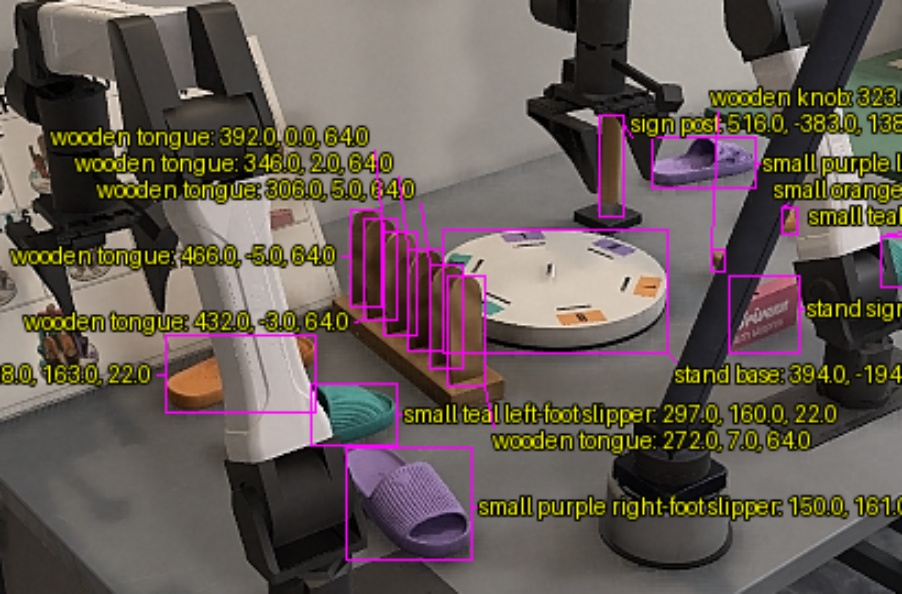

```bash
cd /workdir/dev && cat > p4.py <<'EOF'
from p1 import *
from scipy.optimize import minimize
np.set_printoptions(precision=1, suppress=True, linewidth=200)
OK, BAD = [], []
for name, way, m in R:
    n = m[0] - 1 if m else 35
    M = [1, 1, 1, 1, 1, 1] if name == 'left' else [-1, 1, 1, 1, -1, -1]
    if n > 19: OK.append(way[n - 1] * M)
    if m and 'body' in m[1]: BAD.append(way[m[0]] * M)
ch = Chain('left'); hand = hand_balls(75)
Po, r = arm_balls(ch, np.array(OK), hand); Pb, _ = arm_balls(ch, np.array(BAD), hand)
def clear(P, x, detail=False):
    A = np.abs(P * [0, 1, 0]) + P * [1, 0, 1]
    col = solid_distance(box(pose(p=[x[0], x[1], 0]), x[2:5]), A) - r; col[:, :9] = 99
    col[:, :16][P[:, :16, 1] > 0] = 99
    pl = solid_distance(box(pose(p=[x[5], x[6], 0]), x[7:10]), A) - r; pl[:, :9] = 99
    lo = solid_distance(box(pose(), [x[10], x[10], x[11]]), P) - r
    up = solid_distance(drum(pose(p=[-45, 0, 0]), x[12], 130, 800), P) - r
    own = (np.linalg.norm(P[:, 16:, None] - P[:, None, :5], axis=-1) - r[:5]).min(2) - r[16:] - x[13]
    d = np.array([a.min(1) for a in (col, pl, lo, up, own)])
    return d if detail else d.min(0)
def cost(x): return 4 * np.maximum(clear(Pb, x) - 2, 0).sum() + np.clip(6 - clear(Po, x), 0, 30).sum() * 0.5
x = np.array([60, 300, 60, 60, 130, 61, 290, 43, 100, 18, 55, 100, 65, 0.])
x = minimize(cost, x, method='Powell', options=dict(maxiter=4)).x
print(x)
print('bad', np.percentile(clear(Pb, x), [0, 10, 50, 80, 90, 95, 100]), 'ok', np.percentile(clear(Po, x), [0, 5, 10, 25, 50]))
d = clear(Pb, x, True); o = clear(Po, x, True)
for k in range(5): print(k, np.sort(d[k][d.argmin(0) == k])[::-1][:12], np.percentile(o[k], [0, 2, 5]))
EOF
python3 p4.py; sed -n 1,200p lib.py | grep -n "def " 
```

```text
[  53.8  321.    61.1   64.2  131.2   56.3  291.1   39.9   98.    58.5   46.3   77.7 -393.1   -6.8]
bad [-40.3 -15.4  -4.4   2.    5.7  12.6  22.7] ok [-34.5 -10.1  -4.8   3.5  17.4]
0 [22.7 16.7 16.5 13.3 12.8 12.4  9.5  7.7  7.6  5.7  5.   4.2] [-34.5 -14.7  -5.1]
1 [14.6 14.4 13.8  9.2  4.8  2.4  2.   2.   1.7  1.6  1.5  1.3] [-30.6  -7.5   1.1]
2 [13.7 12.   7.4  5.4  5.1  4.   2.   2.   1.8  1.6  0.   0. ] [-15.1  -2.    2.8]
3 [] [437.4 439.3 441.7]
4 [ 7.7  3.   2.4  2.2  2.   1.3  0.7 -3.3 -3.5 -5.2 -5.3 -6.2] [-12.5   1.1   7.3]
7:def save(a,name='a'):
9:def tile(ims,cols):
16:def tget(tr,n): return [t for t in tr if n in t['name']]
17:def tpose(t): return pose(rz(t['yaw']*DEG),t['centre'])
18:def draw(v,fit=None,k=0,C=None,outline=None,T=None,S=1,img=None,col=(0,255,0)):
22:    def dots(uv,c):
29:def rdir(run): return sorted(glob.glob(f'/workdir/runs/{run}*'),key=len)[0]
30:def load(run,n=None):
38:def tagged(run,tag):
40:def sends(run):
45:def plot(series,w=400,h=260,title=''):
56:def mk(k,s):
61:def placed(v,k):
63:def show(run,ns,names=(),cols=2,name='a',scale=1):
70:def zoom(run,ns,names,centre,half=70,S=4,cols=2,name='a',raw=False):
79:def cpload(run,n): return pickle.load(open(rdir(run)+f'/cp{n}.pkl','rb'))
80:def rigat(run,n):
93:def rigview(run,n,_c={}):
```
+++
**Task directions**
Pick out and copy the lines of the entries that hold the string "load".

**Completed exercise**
30:def load(run,n=None):
79:def cpload(run,n): return pickle.load(open(rdir(run)+f'/cp{n}.pkl','rb'))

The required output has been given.